Take a second right now and concentrate on how you breathe.

Did you inhale through your nose? Did your belly expand as you filled your lungs with air, and then contract as you exhaled?

Was it a sustained rhythm that really filled your lungs? Or stilted?

Odds are, many Minnesotans aren't quite doing it right, and a local nonprofit is out to do something about it.

Minnetonka-based BreathLogic is offering "breath literacy" classes at schools, workplaces and clinics — arguing that proper breathing can help people maximize their lung capacity and improve at intellectual and athletic endeavors.

"This is the super power that people have within themselves to improve their quality of life," said Patty Morrissey, a nurse who spent years selling health care solutions and products for Procter & Gamble. She is now on the BreathLogic board.

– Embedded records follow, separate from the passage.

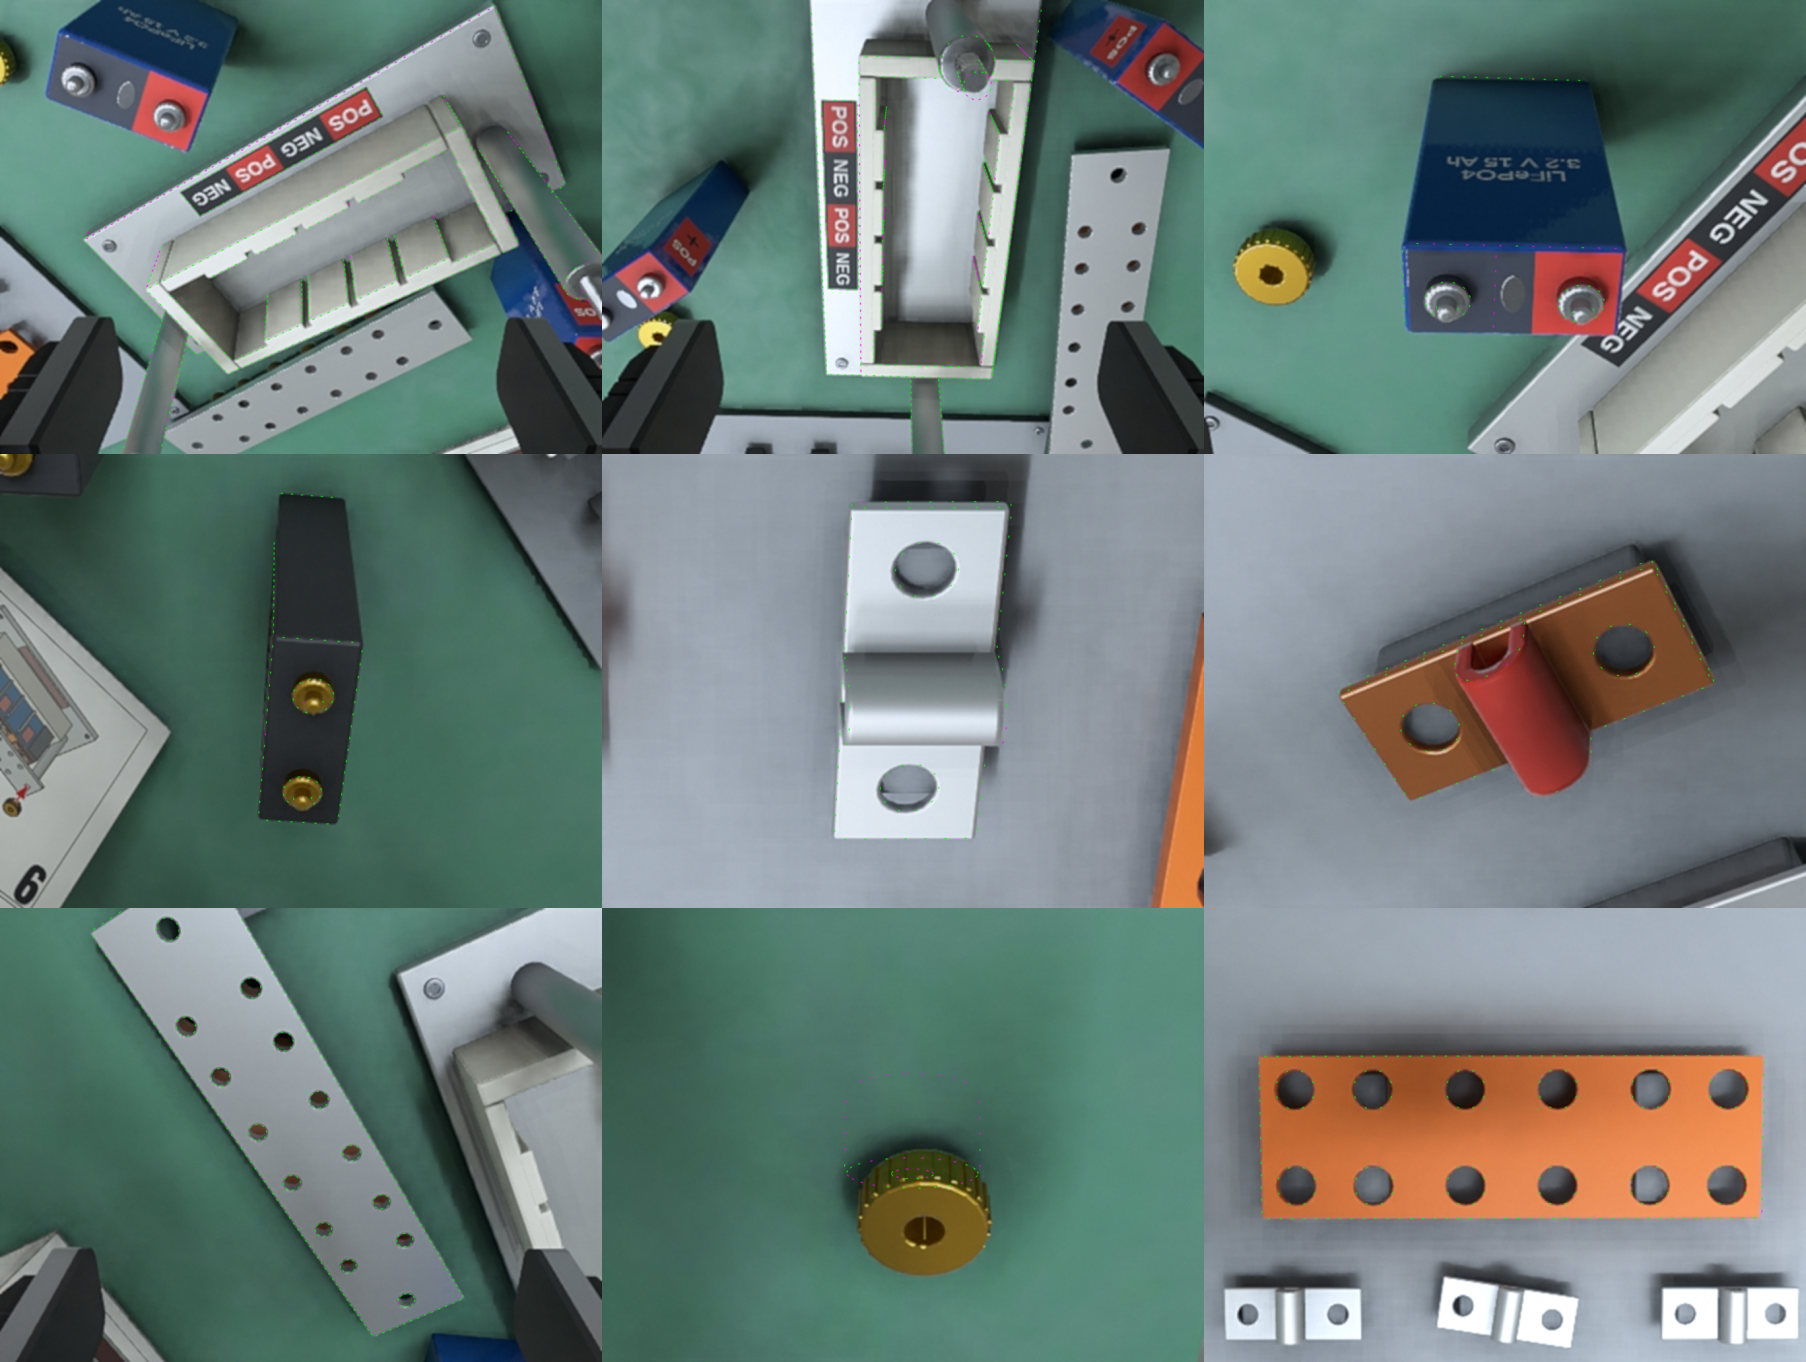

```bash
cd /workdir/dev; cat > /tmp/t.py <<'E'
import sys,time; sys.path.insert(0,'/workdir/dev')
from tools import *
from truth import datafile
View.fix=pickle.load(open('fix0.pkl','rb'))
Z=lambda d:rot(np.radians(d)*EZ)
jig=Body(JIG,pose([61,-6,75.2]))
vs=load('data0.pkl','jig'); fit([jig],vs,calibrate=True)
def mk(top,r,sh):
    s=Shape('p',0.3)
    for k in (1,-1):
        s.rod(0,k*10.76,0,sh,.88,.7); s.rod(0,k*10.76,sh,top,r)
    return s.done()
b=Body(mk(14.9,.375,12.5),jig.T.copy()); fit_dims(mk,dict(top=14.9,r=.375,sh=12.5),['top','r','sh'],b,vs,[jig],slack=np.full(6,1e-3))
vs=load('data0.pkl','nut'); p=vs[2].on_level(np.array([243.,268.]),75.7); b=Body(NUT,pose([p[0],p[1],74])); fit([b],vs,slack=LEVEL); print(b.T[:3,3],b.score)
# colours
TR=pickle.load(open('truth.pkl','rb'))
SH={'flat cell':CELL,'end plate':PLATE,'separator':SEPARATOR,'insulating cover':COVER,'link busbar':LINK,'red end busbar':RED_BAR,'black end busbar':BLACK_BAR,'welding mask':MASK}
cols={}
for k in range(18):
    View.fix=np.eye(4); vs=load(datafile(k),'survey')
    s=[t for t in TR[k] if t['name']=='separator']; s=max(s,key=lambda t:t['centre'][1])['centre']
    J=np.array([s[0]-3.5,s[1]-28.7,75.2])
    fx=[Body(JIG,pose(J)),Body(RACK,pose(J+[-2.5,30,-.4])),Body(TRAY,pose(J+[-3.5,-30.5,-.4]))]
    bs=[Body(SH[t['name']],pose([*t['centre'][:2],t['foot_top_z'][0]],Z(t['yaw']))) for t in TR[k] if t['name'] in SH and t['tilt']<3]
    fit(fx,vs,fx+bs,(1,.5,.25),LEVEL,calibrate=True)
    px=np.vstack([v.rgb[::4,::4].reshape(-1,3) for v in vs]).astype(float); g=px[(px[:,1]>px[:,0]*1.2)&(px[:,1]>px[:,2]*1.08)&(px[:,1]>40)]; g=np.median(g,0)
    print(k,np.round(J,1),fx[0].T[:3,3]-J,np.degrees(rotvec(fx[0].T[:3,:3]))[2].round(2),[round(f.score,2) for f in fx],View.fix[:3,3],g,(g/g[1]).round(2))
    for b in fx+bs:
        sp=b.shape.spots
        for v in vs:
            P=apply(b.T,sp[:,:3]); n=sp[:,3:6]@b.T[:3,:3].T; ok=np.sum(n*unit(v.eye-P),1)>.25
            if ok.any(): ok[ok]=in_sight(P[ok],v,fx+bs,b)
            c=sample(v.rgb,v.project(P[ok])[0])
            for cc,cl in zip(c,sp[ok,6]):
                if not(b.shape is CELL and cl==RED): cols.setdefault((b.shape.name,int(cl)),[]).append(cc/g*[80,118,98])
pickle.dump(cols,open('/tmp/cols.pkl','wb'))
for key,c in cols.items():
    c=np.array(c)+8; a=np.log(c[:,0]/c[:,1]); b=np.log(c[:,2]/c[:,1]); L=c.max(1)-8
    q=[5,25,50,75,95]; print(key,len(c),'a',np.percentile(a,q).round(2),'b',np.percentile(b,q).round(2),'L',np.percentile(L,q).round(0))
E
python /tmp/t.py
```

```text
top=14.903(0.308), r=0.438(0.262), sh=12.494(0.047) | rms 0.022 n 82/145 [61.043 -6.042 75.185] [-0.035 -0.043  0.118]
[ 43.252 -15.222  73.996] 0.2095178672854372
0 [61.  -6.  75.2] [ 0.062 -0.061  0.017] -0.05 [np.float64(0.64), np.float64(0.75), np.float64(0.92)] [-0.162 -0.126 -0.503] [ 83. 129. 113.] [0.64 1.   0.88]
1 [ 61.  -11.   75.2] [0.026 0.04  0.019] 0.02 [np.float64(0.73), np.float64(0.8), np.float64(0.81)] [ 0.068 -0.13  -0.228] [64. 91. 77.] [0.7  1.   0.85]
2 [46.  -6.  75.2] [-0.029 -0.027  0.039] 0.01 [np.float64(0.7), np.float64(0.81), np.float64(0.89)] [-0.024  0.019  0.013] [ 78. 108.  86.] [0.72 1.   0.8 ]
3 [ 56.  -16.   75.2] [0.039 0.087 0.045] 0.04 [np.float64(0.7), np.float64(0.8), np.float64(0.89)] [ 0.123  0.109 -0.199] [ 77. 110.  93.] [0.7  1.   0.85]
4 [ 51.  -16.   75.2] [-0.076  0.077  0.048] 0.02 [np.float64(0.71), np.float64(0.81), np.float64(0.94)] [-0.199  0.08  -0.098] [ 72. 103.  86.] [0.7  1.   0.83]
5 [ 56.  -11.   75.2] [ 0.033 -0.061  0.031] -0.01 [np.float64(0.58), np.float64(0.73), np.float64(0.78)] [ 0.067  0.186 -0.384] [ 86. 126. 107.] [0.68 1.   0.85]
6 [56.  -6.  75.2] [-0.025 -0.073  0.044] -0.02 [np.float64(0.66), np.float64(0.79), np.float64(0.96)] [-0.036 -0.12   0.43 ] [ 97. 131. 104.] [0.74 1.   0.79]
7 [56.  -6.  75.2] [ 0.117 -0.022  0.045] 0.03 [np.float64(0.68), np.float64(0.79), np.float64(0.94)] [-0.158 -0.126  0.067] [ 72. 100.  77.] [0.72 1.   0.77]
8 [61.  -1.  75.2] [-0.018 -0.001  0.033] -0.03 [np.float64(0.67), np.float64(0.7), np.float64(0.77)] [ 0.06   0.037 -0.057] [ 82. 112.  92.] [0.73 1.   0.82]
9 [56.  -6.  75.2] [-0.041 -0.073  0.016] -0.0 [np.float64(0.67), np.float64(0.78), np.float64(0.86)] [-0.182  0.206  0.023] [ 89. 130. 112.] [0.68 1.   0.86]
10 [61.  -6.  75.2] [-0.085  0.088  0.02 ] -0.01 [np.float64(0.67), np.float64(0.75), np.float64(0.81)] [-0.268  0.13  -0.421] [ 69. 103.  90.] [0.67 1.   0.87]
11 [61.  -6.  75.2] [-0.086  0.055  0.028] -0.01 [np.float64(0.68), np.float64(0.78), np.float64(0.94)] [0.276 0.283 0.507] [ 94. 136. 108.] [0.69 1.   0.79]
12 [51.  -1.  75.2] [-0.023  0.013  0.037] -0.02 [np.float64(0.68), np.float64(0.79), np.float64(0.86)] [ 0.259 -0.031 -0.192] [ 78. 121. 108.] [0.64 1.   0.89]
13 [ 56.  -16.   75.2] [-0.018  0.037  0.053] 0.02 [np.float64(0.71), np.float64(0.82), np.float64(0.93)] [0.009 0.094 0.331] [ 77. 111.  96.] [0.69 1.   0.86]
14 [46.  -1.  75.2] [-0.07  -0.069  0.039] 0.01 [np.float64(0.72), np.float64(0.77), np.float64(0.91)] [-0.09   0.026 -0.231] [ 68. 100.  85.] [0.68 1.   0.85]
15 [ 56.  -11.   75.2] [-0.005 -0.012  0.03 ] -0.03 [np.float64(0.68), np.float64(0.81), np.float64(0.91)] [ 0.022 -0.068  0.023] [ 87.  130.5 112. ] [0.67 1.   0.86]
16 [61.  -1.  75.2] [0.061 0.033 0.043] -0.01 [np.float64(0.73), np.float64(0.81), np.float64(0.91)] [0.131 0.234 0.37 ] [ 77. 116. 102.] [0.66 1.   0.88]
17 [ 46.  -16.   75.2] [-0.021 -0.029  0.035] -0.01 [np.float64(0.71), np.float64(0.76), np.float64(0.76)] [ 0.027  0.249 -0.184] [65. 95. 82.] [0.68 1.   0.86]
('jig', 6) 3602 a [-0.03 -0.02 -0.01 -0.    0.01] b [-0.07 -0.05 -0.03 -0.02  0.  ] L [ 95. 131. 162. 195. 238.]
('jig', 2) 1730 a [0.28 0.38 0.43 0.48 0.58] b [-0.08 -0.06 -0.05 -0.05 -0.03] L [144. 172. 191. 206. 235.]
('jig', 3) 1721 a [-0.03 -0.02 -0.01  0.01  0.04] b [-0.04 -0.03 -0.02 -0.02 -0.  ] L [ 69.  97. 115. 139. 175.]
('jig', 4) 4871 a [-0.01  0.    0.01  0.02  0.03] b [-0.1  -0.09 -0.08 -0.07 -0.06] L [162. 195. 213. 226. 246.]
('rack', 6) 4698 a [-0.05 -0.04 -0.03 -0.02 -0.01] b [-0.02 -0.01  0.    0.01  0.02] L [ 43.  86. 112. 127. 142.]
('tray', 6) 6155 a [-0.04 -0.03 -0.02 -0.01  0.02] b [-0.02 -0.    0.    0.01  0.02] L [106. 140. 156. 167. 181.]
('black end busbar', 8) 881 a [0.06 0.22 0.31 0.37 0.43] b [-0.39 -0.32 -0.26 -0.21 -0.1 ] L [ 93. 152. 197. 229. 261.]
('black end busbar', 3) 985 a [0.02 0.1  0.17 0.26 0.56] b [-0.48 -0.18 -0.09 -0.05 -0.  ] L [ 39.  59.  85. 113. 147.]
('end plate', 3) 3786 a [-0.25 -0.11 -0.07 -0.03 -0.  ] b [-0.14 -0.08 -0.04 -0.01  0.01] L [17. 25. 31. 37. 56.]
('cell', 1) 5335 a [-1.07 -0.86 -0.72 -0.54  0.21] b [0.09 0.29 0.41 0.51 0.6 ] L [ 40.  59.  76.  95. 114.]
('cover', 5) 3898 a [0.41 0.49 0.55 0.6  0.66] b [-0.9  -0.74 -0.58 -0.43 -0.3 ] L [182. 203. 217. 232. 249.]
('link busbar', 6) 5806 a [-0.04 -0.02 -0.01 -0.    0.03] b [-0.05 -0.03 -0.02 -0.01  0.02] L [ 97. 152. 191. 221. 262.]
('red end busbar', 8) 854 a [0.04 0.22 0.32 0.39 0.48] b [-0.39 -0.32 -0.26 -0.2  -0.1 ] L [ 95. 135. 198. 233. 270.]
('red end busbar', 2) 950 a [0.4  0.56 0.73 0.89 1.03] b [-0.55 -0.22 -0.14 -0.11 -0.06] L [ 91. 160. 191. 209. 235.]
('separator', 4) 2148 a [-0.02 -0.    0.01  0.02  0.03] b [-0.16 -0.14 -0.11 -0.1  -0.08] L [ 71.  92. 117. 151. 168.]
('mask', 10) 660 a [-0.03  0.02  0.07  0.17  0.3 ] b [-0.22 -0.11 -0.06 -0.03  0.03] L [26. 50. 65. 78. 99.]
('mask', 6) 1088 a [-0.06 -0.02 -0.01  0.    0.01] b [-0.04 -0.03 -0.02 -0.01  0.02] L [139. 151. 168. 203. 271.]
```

"It's not something you need to pay anyone for," she added. "You don't need to take a medication, you don't need to take a class, you don't need to buy a yoga mat."

Relaxed, meditative breathing is often part of the instruction at the many yoga studios that have opened recently, and it's discussed more and more at clinics and hospitals that are adding alternative therapies to their standard medical care.

But BreathLogic is promoting the notion that proper breath in and of itself can be therapeutic. It can be developed as an occasional relaxation technique to reduce stress and as a lifelong habit.

The nonprofit is hosting a benefit concert in Robbinsdale on April 17 to raise funds for its outreach efforts.

Newborns tend to get breathing right instinctively, expanding their bellies when they inhale and contracting them when they exhale, said Laurie Ellis-Young, a co-founder of BreathLogic who has developed training on proper breathing.

But through learned behavior, from often tired or stressed parents, they start to get it inverted and expand their chests rather than their bellies when they inhale, she said. "By osmosis, they start to pick up a way of breathing that is much more shallow."

Ellis-Young loves teaching children because they can reverse the process, relearning good breathing and passing it along to their parents.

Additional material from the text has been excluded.